1312 - Aberrant ALK1 mRNA expression patterns are associated with poor prognosis in non-small cell lung cancer (NSCLC) patients. A Hellenic Cooperative Onc...

Date 28 September 2012
Event ESMO Congress 2012
Session Publication Only
Topics Non-Small-Cell Lung Cancer, Metastatic
Pathology/Molecular Biology
Presenter Vassiliki Kotoula
Authors V. Kotoula1, M. Bobos2, S. Lakis2, K. Papadopoulou2, S. Levva2, D. Repana2, V. Karavasilis2, E. Samantas3, P. Kosmidis2, G. Fountzilas4
  • 1Department Of Pathology, Hellenic Cooperative Oncology Group (HECOG), Athens/GR
  • 2Data Office, Hellenic Cooperative Oncology Group (HECOG), Athens/GR
  • 3Hellenic Cooperative Oncology Group (HECOG), Athens/GR
  • 4Medical Oncology Clinic, Hellenic Cooperative Oncology Group (HECOG), Athens/GR

Abstract

Background–aim

ALK1 (ALK) translocation is a rare event in NSCLC, which more often seem to harbor aberrant ALK gene copies. Herein, we investigated the still undefined impact of ALK gene copies and of ALK mRNA expression on NSCLC patient outcome.

Methods

The presence and relative quantity of two ALK exon spanning transcript targets located before (ALK-5') and after (ALK-3') the translocation breakpoints of this gene were assessed with qRT-PCR in 198 NSCLC RNA samples from paraffin tissues upon stringent intra- and inter-run assay performance validation.
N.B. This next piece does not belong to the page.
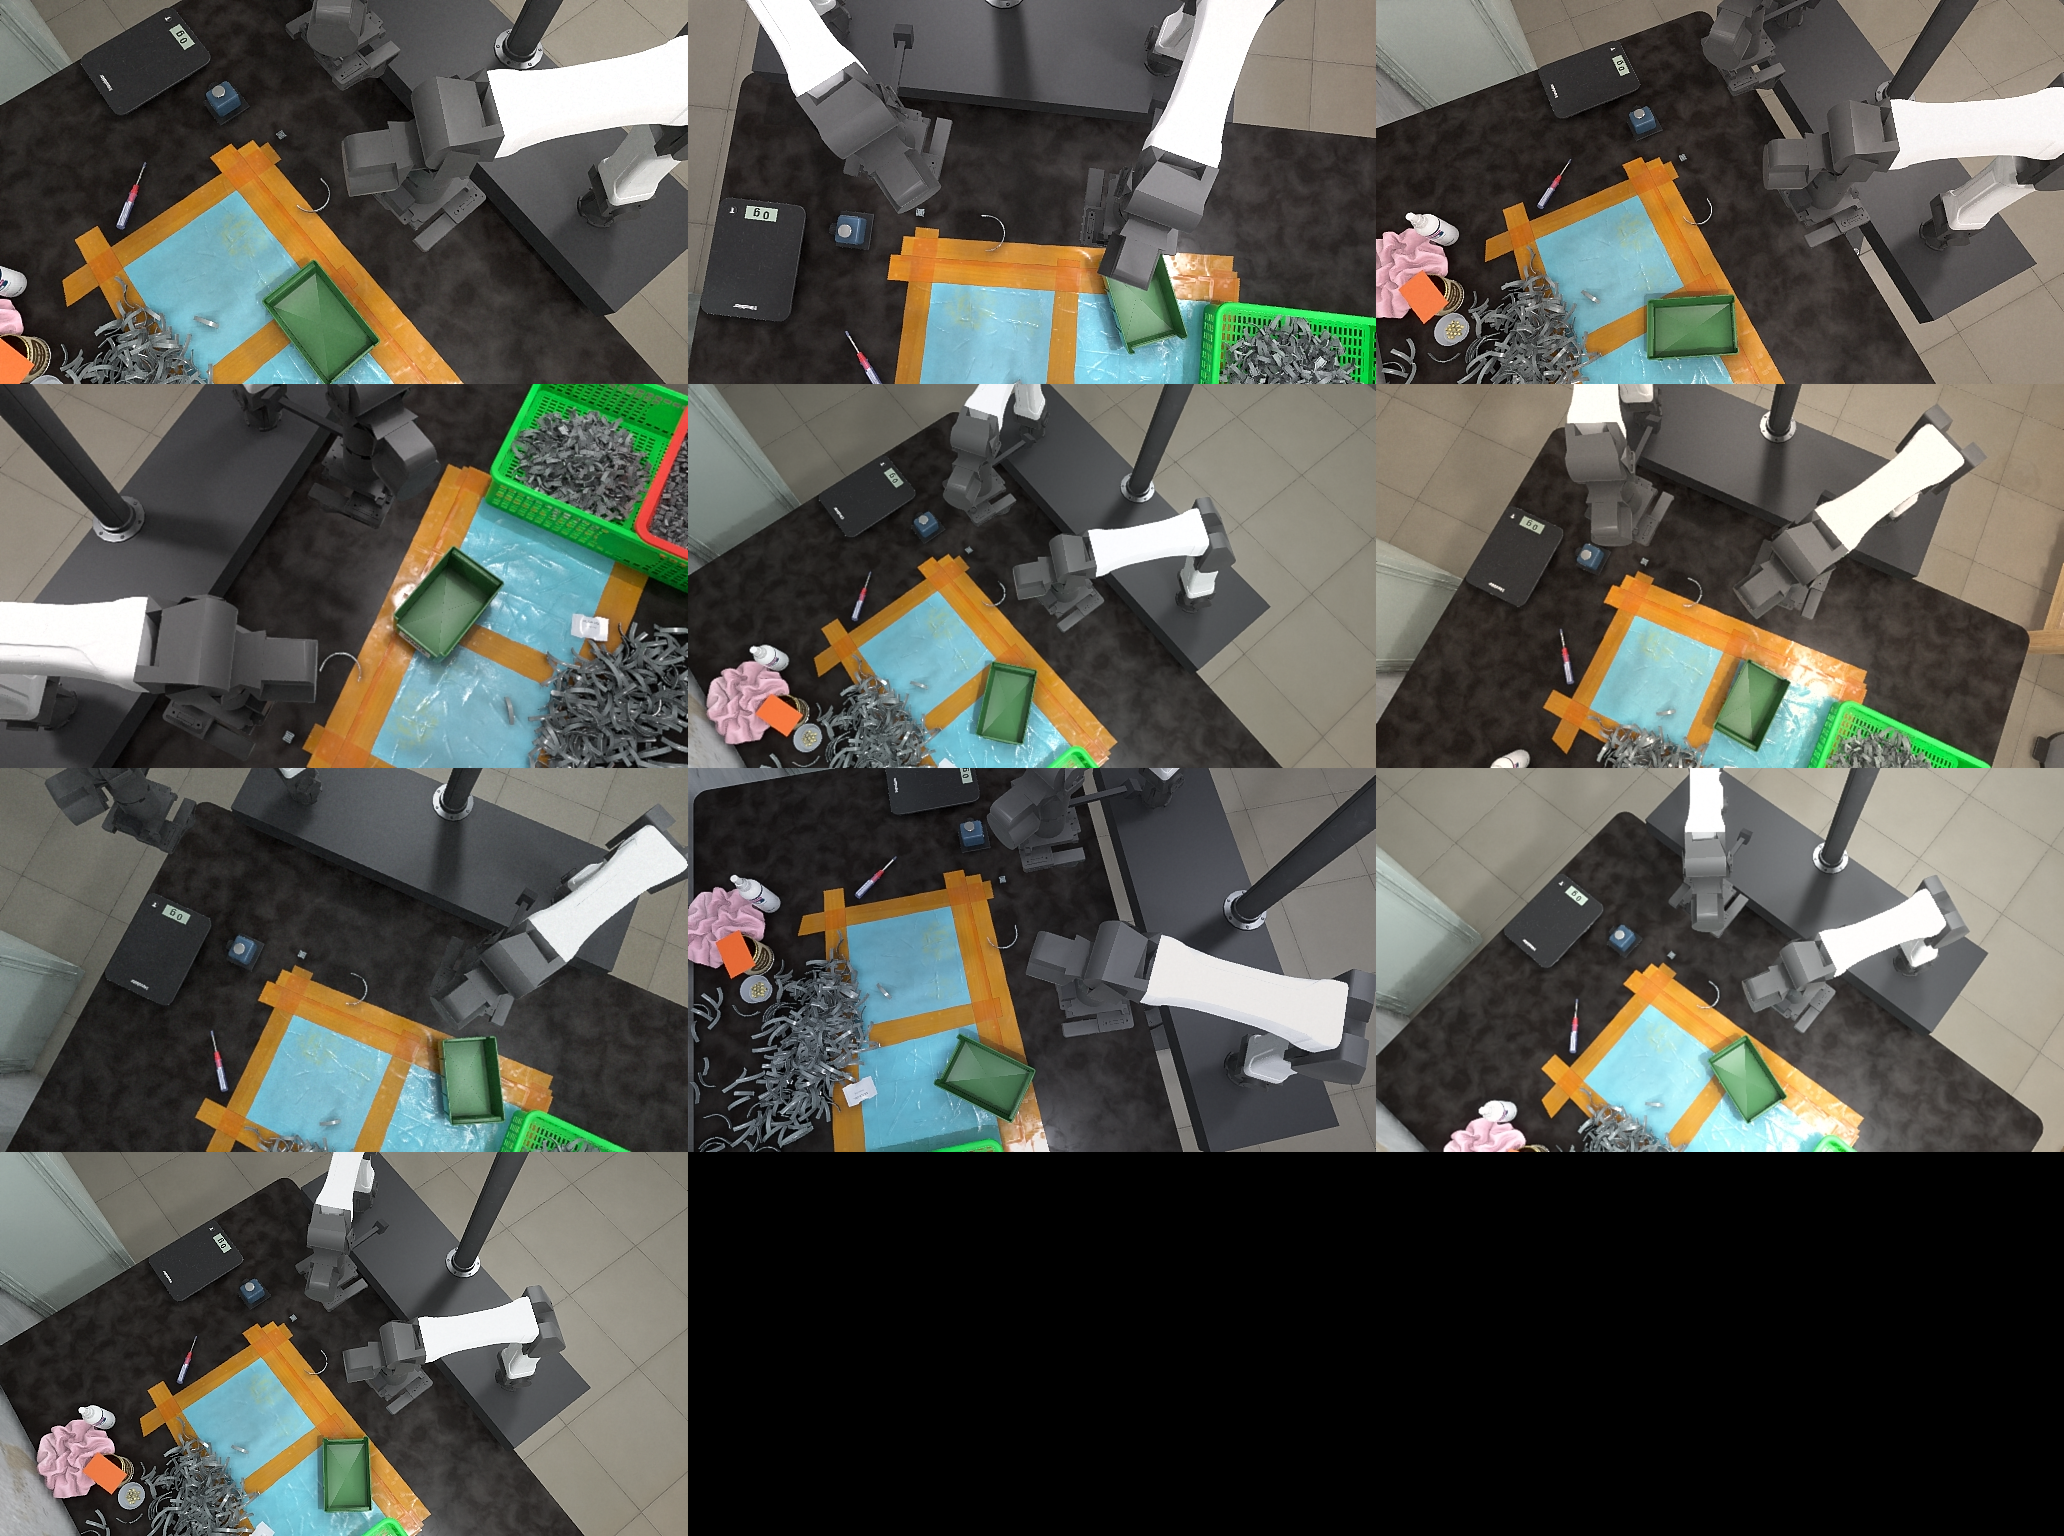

ALK mRNA expression was compared with ALK gene status assessed with FISH. Patients had been treated in the adjuvant and/or 1st line setting. None of them received crizotinib.

Results

Four patterns of ALK mRNA expression emerged: tumors negative for both transcripts (85/198, 42.9%) or positive for both (56/198, 28.3%), which were considered as close to normal (ALK-N); and, ALK-5' positive only (34/198, 17.2%) or ALK-3' positive only (23/198, 11.6%), which were termed as aberrant (ALK-A). ALK translocation was observed in 9/124 cases (7.3%). ALK copies >2.2 were noticed in 40 cases (32.3%) with >6 copies in 26 cases (21%) and overall complex gene gain patterns. ALK mRNA was unrelated to ALK translocation, but ALK-3' was associated with increased ALK gene copies (p = 0.017). ALK-A was more common in stage IIIB-IV tumors, while ALK mRNA and gene copy gains were not associated with gender, smoking and histology. ALK gene status was not associated with patient outcome. In comparison to patients with tumors expressing ALK-N, those with ALK-A had a significantly shorter overall survival (OS, median 29.3 vs. 13.1 months, CI95% 19.1-39.6 vs. 5.4-20.9, p = 0.0007). The same unfavorable impact of ALK-N vs. ALK-A was observed on stage IIIB-IV patient OS (median 17.5 vs. 11 months, CI95% 9.1-26.0 vs. 6.6-15.3, p = 0.0050).

Conclusions

ALK gene status and mRNA expression seem to suffer a complex pathology in NSCLC. When expressed, ALK mRNA may be fragmented, possibly due to currently unknown genomic alterations. Aberrant ALK mRNA expression appears to have an unfavorable prognostic impact on NSCLC patient outcome; its role on NSCLC biology merits further evaluation.

Disclosure

All authors have declared no conflicts of interest.